01 August 2006

the week of 17 to 21 july...

a most interesting week of interviews with ‘Rwandans’ of all walks of life. they ranged in age from 18 to 56 years old. two were cultivators, considering themselves unemployed; another sold newspapers; one fellow works as a taxi-moto driver; my sole woman works as a cake decorator at a local restaurant. the last of my participants was a young woman, 20 years old, a secondary school student. who claims to be born during the genocide. but that doesn’t add up. the 1994 genocide was 12 years ago. her sense of memory, and her sense of belonging — of being a rwandan citizen — are clearly conflicted.

many commonalities emerged all of them were in Rwanda when the genocide started. some of them were caught off guard by its arrival, and its intensity as several of them lived on hills with no tutsi individuals. neighbours and friends were all from the bahutu ethnic group according to this group, and so the local authorities were not ’sensitising’ these populations to do the work of genocide. many of them fled the country after the war, when the former regime pushed individuals out of the country, towards Tanzania. this struck me as unusual since Congo is closer, and Burundi is even closer. the common line was this: t”he RPF was in Butare town, and we were outside. instead of passing through town because we saw so many dead ‘brothers’ that had been killed in revenge by the RPF, we decided to go to Tanzania.” so many walked straight through the hills to Tanzania, avoiding larger villages, towns and Kigali city, as they avoided reprisals undertaken by the RPF in the post-genocide period. ao they feared the RPF; this is also contrary to what the RPF reports in its speeches and policy document. Rwanda was peaceful from the moment they formed government on 1 July 1994.

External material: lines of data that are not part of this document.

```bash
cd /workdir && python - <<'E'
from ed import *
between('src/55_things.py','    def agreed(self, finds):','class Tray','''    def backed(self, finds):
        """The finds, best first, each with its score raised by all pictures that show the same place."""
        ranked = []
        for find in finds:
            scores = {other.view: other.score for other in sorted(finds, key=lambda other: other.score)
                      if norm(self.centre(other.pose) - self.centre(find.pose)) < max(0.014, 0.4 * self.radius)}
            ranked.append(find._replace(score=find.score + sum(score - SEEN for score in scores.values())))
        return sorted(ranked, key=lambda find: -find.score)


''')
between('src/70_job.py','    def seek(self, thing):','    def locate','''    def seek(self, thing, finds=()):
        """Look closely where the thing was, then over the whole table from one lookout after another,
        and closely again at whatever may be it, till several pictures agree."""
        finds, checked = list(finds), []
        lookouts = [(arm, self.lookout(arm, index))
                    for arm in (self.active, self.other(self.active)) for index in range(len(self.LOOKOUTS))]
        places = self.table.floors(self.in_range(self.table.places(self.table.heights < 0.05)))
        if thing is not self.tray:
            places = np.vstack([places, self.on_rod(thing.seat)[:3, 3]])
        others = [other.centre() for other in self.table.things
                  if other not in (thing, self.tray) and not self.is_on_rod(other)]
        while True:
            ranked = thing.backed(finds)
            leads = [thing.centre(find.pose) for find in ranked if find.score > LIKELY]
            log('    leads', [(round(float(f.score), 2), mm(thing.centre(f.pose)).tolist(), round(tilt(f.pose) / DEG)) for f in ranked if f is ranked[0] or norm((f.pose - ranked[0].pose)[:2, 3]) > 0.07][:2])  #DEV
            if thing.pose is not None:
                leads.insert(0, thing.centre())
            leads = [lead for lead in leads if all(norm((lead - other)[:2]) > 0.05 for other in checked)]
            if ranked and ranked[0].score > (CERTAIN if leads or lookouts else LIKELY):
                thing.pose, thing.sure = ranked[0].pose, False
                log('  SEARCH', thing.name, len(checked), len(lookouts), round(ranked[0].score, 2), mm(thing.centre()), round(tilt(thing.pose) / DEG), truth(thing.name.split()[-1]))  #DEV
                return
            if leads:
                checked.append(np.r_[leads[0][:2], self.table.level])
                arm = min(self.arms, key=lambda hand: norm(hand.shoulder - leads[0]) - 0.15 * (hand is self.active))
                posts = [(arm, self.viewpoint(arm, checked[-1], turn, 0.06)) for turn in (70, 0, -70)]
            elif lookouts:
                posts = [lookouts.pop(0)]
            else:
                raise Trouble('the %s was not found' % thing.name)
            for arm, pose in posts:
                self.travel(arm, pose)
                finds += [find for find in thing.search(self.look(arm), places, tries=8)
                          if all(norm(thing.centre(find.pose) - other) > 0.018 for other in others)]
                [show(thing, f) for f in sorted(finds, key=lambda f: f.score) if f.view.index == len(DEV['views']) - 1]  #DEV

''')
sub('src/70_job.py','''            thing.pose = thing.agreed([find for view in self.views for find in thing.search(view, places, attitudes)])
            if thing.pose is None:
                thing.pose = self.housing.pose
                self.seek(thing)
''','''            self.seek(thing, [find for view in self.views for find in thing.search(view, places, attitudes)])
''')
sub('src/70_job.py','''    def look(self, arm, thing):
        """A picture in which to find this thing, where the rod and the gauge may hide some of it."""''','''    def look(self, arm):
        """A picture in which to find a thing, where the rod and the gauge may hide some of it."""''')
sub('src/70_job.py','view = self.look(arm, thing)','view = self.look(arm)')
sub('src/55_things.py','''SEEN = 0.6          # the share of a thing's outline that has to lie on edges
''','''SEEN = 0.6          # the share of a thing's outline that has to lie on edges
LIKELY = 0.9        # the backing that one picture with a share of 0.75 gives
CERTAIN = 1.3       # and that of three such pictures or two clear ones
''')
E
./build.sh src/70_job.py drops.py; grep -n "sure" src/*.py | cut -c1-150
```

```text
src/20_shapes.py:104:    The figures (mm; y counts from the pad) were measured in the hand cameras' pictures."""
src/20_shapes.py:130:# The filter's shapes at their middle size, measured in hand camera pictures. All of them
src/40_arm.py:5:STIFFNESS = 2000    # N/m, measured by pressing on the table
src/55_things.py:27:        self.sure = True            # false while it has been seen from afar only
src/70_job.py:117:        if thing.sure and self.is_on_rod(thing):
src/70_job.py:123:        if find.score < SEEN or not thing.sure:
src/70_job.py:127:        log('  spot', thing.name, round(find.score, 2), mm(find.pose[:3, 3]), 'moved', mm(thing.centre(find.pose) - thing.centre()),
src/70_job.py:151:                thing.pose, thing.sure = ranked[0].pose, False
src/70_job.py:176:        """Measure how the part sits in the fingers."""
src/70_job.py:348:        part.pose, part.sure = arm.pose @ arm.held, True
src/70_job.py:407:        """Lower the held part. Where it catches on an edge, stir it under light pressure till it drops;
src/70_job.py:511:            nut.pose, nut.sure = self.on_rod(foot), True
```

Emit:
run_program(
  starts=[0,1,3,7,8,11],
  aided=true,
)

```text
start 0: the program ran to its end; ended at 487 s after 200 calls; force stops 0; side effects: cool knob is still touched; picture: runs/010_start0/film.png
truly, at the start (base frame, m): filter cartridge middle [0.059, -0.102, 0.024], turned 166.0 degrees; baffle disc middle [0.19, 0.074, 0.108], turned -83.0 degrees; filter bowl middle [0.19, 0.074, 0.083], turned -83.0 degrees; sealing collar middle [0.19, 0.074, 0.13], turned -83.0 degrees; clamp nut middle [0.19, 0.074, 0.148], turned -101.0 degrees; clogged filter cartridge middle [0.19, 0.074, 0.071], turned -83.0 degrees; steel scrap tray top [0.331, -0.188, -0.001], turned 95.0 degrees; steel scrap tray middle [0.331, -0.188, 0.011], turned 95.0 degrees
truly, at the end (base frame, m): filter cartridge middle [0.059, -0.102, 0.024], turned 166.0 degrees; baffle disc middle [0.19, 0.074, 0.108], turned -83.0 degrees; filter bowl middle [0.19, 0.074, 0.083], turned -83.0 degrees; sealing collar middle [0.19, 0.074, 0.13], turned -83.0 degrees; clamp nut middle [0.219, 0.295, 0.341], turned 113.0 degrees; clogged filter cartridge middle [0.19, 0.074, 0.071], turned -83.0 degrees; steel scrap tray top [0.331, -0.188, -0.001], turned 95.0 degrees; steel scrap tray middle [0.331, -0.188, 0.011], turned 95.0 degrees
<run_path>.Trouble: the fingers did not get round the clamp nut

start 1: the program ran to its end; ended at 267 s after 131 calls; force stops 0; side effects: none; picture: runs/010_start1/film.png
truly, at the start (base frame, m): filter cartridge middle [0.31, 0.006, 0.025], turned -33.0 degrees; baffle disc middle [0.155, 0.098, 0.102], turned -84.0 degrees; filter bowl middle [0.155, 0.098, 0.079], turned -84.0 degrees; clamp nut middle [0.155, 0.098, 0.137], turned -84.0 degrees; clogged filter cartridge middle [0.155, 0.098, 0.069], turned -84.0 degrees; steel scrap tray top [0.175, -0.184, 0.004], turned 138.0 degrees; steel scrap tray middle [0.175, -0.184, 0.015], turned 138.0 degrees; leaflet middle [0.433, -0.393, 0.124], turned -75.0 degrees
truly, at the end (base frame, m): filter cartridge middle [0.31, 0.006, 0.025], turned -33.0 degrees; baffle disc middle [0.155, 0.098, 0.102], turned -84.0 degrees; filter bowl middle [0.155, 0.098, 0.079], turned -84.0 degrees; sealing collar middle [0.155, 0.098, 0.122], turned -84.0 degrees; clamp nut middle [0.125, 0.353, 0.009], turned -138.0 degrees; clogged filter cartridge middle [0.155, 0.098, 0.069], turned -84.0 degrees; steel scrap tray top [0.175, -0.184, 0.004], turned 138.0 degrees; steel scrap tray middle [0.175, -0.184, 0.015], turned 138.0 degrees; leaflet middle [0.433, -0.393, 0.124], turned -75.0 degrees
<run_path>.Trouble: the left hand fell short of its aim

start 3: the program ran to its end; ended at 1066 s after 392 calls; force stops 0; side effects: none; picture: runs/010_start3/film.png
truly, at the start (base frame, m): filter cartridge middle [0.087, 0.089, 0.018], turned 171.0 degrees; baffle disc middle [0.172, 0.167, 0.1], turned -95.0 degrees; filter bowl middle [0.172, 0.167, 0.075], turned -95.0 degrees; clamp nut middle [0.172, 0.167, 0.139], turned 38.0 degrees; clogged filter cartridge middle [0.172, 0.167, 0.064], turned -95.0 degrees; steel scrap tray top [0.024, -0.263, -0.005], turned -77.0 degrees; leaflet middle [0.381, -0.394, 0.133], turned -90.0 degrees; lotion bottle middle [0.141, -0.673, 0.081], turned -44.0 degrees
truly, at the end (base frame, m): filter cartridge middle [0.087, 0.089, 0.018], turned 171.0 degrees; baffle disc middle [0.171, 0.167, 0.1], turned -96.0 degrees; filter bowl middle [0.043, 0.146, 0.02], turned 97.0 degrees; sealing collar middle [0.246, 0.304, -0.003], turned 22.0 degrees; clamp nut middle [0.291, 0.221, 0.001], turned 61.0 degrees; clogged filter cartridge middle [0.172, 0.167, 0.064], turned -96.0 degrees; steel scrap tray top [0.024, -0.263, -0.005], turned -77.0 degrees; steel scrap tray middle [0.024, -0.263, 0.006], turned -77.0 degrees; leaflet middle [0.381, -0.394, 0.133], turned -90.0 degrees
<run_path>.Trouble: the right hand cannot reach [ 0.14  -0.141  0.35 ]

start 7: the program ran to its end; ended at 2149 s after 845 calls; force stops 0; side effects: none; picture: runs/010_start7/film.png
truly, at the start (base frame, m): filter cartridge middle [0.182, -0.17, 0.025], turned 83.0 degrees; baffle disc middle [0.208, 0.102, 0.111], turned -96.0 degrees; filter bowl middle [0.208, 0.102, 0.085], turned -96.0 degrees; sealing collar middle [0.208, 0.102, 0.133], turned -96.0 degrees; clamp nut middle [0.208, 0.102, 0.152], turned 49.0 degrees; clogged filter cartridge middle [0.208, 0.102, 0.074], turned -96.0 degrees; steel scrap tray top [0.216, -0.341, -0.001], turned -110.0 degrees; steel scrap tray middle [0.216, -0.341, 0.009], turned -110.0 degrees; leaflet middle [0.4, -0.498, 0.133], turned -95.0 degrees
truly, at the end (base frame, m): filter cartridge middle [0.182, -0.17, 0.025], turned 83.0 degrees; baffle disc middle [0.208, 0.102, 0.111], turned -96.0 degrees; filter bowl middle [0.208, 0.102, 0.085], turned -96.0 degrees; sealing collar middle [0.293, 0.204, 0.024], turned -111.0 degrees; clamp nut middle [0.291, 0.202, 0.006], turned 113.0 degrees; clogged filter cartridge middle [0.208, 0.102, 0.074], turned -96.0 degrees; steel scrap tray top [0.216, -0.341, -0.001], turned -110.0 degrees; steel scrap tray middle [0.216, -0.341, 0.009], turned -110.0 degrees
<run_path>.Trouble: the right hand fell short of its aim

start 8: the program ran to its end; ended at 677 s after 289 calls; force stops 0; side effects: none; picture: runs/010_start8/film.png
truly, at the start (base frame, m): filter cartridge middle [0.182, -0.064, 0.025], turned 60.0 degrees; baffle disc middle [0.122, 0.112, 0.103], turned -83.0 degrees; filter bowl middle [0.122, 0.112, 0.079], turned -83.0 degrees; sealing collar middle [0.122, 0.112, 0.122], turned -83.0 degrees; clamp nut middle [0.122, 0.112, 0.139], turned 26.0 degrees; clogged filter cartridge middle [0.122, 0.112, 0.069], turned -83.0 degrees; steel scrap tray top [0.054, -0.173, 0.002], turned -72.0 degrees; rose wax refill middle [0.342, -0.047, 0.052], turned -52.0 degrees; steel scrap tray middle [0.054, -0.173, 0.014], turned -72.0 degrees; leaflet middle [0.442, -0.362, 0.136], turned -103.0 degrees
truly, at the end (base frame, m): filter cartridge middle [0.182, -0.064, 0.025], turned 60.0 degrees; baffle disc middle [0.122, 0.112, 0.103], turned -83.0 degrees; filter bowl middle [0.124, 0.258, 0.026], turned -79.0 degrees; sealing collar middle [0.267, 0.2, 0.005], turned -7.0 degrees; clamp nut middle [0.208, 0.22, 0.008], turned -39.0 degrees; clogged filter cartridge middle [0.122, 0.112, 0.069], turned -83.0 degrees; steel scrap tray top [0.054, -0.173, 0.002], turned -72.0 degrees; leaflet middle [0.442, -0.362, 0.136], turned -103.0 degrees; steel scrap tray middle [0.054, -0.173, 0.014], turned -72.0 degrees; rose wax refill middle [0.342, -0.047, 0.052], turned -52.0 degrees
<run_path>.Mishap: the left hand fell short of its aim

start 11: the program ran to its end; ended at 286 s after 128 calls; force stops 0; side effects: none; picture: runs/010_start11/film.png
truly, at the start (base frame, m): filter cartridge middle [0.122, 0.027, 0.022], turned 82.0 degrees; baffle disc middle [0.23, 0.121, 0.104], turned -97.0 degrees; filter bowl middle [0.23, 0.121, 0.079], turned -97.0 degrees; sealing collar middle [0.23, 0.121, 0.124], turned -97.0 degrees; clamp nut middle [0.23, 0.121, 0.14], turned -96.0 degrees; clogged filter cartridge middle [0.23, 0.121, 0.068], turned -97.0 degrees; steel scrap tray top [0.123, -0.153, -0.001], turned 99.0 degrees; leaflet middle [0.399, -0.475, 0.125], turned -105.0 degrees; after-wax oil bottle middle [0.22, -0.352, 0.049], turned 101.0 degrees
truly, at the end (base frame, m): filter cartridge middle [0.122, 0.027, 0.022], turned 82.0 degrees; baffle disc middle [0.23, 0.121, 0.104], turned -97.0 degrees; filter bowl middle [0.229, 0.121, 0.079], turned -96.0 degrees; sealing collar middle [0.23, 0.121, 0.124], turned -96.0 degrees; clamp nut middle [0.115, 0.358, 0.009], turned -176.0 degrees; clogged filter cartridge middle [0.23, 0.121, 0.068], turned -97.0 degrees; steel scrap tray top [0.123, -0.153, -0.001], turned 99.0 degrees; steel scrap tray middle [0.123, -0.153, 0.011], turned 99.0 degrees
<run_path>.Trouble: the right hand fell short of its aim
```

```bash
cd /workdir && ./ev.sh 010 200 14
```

one of my participants was on the other side of Butare town so decided to walk to Bukavu, Congo. he got tired, he had too many people that he was caring for as they fled. they were walking towards Cyangugu, the Rwandan border town with Bukavu. they stopped at Kibeho, yes the famous Kibeho as written about by both Human Rights Watch and African Rights. the French were to protect them, he said. and they did, because he and his people are Bahutu. the Batutsis and the Bahutus were separated into two groups. i heard a similar story from Tutsi survivors who were not pushed to flee the country once the RPF took power. instead, these individuals went to a French-protected camp near Gikongoro. they too were separated by French troops into groups of Batutsi and Bahutu. that the French assisted the previous government to continue the policy of genocide is widely known. Bahutu, according to my participants, were shipped by truck home to their hills under French supervision. the Batutsi were to remain behind. what happened when the RPF got wind of this is well known (refer to African Rights for their version of events, which is pretty well done).

all this made me think of Marc Lepine, the disgruntled Canadian engineering student who walked into the University of Montreal on December6 1989. he put the male students in one corner and the female students in another. Lepine shot dead all of those women because he believed they were stealing his opportunities for work as an engineer. but there are two differences with the Lepine story. first, Lepine was an isolated incident; an individual that had taken matters into his own hands in a bid to regain some sense of personal power. the Bahutu i spoke to found themselves in flight and eventually in camps because of the political situation within Rwanda at the time; they were in many ways without personal power, but that did not mean they lacked agency. they made life-and-death decisions based on information passed through informal networks, and they survived the genocide. more importantly, they also avoided prison. because of the choices made, the Bahutu i spoke to last week were not swept up by the RPF and put in jail, accused of acts of genocide. the RPF, according to both Bahutu and Batutsi participants, put all Rwandans into camps after the genocide ‘ended’ in July 1994. the difference in rwanda is that almost all of my participants had no clue that they were this ethnic group or that ethnic group. they report that before the war, they were Bahutu, now, as the radio says, they are Rwandans.

all of these Rwandans, whether former Bahutu or Batutsi, have no economic opportunities, just as they had none before the war. most Rwandans live on less than 50USD a month. cultivators are ‘lucky’ if they see the equivalent of 10USD pass through their households in a month. ordinary Rwandans are desperately poor and their poverty is exacerbated by the reconciliation and reconstruction programme of the government.